Re: ants was barb

From: dgkilday57
Message: 70089
Date: 2012-09-25

--- In cybalist@yahoogroups.com, Rick McCallister <gabaroo6958@...> wrote:
>
> b <-> m is very common in Celtic and Ibero-Romance. How common is it elsewhere?

Not very, to my knowledge. I think <hi:bernus> is regular, or at least I have not yet found a counter-example with an original heavy vowel before *-mr-.

Some of the Ibero-Romance examples are due to haplology of *ambi-b-, but offhand I do not know how far this explanation works.

> Latin formica indicates an original /bh-/

Or /gWH-/.

> But the Greek forms suggest /b/
> did /b/ and /bh/ ever get confused?

Not in word-initial position in Greek or Latin, and it is hard to argue for borrowing of these words. Perhaps <formi:do:> 'hot flash' > 'fear, dread' was crossed with *mormi:ca:tio: vel sim. 'formication, antsy feeling' due to semantic overlap, and <formi:ca> was then extracted from <formi:ca:tio:>, encouraged by the tendency for tabuistic substitution of 'ant' words.

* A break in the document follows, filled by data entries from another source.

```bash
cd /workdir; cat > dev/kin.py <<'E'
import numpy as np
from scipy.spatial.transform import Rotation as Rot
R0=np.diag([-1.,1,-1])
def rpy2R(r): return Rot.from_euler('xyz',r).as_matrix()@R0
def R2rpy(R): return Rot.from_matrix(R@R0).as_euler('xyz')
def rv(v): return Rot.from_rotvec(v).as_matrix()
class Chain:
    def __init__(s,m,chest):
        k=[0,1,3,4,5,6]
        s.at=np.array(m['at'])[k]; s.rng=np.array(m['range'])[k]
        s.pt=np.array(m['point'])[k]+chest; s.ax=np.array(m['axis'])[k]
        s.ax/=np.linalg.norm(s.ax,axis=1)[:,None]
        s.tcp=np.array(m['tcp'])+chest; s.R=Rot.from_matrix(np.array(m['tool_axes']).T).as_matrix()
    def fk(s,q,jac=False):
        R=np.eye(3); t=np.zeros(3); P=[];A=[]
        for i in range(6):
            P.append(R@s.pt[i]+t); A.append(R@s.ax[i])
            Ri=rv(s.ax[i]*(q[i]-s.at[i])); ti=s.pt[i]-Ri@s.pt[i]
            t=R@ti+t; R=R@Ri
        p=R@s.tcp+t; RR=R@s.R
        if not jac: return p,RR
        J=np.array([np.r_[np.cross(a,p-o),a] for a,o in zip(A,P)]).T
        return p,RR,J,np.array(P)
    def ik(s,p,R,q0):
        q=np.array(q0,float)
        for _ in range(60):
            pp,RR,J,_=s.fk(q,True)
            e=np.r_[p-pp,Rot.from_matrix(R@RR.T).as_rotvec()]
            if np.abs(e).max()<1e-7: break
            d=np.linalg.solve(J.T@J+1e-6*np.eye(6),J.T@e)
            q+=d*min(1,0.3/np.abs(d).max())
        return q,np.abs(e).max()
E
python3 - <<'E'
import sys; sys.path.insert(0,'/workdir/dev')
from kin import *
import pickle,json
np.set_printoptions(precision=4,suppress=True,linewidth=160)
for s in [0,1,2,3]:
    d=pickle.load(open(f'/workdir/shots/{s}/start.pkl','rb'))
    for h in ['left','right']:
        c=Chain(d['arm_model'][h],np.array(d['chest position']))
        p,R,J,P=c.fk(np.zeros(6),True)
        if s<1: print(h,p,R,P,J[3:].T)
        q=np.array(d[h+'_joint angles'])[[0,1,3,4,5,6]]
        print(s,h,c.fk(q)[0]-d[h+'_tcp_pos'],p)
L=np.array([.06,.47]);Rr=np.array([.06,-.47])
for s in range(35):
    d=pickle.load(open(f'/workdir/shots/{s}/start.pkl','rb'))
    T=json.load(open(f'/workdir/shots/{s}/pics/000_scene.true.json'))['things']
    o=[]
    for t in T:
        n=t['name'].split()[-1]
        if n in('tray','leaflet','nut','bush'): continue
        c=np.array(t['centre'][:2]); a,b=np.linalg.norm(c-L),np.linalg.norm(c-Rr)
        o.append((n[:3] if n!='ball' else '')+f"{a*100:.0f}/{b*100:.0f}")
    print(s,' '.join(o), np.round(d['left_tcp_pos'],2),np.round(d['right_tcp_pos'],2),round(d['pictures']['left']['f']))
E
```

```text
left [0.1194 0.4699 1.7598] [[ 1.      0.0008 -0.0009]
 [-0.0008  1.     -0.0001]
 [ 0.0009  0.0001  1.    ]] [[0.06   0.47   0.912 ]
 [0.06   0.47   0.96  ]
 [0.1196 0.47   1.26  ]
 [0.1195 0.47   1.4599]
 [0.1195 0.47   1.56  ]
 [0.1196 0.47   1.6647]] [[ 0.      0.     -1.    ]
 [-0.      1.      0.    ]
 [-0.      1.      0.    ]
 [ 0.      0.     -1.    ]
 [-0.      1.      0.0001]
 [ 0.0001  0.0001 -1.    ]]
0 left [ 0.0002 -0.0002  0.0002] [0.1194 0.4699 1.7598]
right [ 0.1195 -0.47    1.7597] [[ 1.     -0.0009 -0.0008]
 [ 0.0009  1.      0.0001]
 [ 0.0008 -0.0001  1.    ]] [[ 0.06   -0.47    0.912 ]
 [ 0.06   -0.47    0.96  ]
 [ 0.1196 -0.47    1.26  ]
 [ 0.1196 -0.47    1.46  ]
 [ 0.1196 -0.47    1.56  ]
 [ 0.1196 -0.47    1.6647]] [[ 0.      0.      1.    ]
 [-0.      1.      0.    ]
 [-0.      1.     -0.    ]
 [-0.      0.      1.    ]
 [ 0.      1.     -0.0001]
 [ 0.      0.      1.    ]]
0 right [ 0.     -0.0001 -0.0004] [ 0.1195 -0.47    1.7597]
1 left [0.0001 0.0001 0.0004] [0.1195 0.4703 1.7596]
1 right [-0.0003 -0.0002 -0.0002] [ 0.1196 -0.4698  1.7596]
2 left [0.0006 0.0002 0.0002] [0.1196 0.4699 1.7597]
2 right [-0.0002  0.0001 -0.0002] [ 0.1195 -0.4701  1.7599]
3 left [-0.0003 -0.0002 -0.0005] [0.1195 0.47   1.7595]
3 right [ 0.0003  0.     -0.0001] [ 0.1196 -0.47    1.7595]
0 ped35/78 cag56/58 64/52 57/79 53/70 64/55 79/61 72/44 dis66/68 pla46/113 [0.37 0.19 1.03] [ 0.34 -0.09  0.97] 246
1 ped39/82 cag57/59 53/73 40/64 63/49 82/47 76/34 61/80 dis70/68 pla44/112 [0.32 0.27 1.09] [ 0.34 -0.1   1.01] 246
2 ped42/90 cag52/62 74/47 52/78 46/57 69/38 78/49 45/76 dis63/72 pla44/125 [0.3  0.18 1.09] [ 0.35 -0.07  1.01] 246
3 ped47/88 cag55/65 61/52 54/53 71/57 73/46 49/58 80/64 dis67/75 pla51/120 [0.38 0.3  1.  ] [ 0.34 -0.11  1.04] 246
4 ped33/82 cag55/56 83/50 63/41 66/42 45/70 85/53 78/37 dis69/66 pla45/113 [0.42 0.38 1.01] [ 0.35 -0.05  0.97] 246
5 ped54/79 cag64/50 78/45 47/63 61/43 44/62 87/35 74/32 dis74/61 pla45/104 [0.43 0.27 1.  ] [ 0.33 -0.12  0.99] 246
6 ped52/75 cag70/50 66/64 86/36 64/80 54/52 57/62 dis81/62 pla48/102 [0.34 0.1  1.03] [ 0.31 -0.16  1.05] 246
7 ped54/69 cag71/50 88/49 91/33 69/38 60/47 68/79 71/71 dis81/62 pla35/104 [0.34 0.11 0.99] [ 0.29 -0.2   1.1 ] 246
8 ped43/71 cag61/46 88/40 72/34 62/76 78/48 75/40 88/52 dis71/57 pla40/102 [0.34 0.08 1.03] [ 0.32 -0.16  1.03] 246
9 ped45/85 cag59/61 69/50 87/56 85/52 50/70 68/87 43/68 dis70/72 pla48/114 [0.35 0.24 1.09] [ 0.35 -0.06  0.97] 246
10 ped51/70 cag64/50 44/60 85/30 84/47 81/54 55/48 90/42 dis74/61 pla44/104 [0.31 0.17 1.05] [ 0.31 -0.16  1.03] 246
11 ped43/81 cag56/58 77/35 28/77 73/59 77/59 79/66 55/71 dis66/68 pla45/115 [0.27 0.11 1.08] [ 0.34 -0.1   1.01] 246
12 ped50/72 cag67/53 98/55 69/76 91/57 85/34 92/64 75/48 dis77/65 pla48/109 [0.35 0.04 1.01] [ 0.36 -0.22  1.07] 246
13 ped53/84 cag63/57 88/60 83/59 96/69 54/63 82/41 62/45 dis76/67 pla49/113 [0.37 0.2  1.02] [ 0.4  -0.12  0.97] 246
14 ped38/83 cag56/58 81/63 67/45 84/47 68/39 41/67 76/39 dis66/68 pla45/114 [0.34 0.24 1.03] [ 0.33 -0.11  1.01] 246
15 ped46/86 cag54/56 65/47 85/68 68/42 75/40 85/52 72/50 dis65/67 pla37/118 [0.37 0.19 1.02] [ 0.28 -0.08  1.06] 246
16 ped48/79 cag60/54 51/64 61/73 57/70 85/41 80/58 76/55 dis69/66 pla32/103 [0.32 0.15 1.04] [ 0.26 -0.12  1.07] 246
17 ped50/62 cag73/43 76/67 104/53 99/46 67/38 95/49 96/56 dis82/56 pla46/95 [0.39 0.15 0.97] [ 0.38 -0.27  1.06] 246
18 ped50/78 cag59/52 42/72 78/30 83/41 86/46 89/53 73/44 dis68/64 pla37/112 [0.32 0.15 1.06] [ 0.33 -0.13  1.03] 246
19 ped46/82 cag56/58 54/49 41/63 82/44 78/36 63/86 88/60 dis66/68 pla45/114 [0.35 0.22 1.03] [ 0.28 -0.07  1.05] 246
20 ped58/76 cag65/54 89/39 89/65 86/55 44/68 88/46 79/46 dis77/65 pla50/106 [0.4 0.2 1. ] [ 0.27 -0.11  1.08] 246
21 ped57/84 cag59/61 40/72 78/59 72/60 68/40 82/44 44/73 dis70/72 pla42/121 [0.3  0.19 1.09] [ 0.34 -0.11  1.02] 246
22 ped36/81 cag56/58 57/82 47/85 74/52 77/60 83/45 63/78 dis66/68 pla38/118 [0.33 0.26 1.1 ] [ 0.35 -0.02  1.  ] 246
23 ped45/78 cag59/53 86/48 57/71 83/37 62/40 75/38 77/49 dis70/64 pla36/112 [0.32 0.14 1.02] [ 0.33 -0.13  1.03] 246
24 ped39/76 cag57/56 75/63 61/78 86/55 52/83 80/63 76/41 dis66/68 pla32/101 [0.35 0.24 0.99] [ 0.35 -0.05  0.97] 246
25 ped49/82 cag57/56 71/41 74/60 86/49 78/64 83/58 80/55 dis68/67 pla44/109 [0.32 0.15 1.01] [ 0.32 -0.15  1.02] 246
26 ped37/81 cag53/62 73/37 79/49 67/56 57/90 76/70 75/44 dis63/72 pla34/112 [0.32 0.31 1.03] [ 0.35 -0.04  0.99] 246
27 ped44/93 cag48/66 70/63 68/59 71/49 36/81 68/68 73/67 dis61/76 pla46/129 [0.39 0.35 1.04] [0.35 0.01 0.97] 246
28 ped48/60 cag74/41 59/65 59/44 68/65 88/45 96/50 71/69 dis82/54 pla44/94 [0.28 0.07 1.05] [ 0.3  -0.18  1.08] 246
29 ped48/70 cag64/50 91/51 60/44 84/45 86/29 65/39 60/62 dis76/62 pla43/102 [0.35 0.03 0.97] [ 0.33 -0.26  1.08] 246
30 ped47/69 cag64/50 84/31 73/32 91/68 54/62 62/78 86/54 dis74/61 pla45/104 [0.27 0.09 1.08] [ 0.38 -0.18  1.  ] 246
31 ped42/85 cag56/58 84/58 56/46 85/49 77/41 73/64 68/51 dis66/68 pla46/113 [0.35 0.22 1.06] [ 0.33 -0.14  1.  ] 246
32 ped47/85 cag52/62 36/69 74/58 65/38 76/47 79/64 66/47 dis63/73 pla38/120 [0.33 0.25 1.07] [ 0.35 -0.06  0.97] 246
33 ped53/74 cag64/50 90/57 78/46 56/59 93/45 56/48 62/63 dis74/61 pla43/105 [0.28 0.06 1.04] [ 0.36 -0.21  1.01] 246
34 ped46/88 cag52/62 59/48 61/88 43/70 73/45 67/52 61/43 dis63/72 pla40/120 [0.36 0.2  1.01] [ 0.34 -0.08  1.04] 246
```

> Or are the Greek forms from substrate?

I tried that four years ago (with both Greek and Sanskrit words), and only created a bigger mess. I think folk-etymological crossing (which also explains b- for m- in the Grk. 'lead' words) is more plausible, again encouraged by tabuistic substitution.

> Also is it possible that an earlier /b/ > /m/ may account for the paucity of /b/ in IE?

I very much doubt that, since we still have /b/ in IE. I think it was Hodge who suggested /b/ > /w/, but again we still have /b/. The paucity of initial /b/ is more likely due to phonesthemics, with a few common words sharing the idea of 'noisy, blustery, loud, rude' and the like, so that initial /b/ became strongly associated with these undesirable qualities, and most roots with initial /b/ were thus suppressed; the most common ones were grandfathered in, so to speak.